In the days and weeks after Martin's death, as the story of his shooting and the fact that the man who killed him had not been arrested made national news, many news outlets illustrated their stories with photographs of Martin that were several years old. At the same time, Zimmerman said that the images of his brother - some of which were taken when George was significantly heavier than he was on the night of the shooting - made him look like a "monster."

Zimmerman said that, side-by-side, those images created a false sense of both Martin and his brother: "In a self-defense case, it's important to show who my brother was defending himself against. It wasn't a 12-year-old."

The tweet, however, struck many as being racist and highly insensitive, especially given the fact that Martin is deceased. Zimmerman said that was not his intention.

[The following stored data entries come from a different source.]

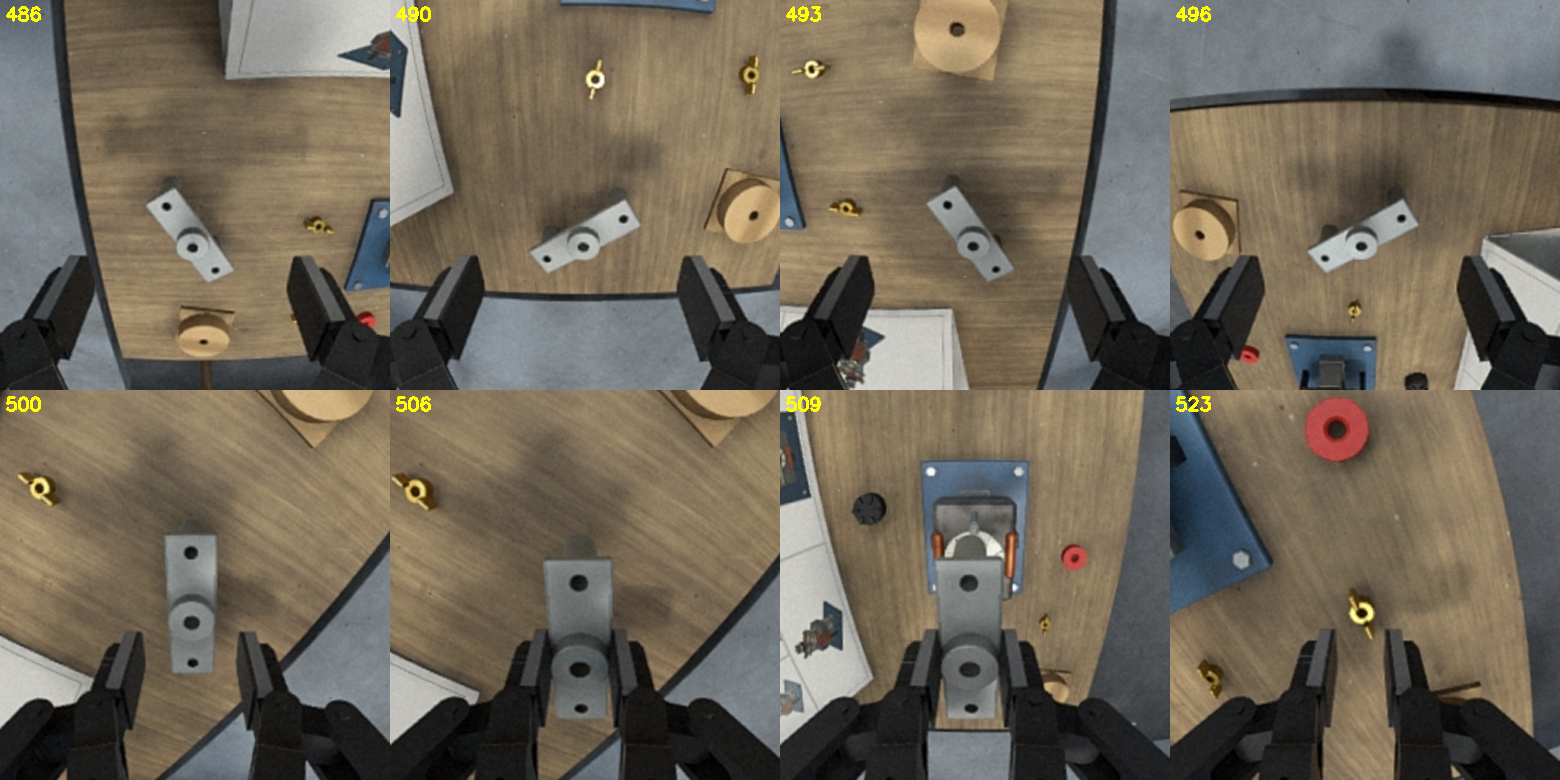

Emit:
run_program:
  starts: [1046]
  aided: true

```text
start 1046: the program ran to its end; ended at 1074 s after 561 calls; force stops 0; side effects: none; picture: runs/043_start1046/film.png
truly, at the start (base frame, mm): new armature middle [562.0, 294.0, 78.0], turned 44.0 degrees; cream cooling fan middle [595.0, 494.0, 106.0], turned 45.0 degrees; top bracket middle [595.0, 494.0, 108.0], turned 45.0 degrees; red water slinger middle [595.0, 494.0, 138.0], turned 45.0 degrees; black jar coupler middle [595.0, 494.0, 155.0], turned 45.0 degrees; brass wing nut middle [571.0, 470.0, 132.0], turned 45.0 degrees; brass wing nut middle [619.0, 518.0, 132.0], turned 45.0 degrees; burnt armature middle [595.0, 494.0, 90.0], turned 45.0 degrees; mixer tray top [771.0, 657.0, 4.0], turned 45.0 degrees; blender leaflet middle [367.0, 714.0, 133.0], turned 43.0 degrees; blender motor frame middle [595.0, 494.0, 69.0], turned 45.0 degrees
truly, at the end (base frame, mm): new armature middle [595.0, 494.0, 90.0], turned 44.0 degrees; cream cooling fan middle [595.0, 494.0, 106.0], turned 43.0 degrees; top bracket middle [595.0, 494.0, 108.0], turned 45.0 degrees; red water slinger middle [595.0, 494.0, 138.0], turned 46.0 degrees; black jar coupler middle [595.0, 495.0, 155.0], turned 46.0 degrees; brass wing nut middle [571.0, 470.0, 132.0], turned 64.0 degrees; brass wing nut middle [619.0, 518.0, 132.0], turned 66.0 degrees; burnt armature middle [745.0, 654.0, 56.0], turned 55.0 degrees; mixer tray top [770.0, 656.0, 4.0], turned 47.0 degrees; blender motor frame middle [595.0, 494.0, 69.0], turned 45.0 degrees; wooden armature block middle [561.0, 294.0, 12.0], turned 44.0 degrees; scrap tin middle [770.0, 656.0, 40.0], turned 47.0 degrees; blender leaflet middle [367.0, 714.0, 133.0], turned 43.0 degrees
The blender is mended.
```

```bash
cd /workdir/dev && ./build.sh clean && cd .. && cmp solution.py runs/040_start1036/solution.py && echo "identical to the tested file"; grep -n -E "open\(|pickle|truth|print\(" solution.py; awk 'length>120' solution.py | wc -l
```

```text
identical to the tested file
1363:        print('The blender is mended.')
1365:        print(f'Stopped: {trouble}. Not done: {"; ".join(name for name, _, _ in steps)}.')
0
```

These images of George Zimmerman and Trayvon Martin were among the first published CBS/AP

"I'm not saying these two guys are the same and so are all black teenagers," he said. "This is the way these individuals chose to portray themselves. [Elkins] is being portrayed in the media as he portrayed himself to be, why isn't Trayvon Martin?"

On Wednesday, Zimmerman tweeted an apology: "I'm sincerely sorry my tweet offended many - I made a serious error in judgment abt the way it wld convey & understand why it is offensive"

Zimmerman, a classical singer who said his music has taken a back seat to his role as a spokesperson for his family, said he wants the media to stop accepting the "massaged and controlled" image of Martin and start digging into the teen's life the way they examined his brother's. A year after the shooting, Zimmerman believes we now have "new context" about Martin - what he calls "Trayvon Martin 2.0" - and that the media should stop depicting the teen as "a child walking home eating Skittles."

"All I did was post one picture of Trayvon and [Elkins] the way they portrayed themselves before they were in the spotlight," said Zimmerman. "If he was portrayed the way he portrayed himself it might not have gotten to this point."